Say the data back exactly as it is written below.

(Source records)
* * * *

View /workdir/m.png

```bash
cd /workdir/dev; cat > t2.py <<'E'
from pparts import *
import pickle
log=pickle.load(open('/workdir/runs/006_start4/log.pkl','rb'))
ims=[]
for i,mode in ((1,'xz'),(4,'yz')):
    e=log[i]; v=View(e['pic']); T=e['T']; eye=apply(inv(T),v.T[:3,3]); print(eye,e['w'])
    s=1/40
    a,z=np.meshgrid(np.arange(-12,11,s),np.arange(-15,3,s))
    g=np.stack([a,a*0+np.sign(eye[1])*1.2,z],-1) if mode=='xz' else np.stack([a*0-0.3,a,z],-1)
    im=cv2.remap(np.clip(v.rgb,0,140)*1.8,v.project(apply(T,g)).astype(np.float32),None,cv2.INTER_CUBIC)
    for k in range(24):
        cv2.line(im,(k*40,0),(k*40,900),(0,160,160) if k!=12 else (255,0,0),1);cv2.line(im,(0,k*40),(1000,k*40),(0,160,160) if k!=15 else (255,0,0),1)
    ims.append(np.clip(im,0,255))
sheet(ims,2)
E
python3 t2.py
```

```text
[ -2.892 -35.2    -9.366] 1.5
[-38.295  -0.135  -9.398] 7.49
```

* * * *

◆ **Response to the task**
View /workdir/m.png

```bash
cd /workdir/dev; cat > t2.py <<'E'
from pparts import *
import pickle
log=pickle.load(open('/workdir/runs/006_start4/log.pkl','rb'))
ims=[]
for i,mode in ((1,'xz'),(4,'yz')):
    e=log[i]; v=View(e['pic']); T=e['T']; eye=apply(inv(T),v.T[:3,3]); print(eye,e['w'])
    s=1/40
    a,z=np.meshgrid(np.arange(-12,11,s),np.arange(-15,3,s))
    g=np.stack([a,a*0+np.sign(eye[1])*1.2,z],-1) if mode=='xz' else np.stack([a*0-0.3,a,z],-1)
    im=cv2.remap(np.clip(v.rgb,0,140)*1.8,v.project(apply(T,g)).astype(np.float32),None,cv2.INTER_CUBIC)
    for k in range(24):
        cv2.line(im,(k*40,0),(k*40,900),(0,160,160) if k!=12 else (255,0,0),1);cv2.line(im,(0,k*40),(1000,k*40),(0,160,160) if k!=15 else (255,0,0),1)
    ims.append(np.clip(im,0,255))
sheet(ims,2)
E
python3 t2.py
```

```text
[ -2.892 -35.2    -9.366] 1.5
[-38.295  -0.135  -9.398] 7.49
```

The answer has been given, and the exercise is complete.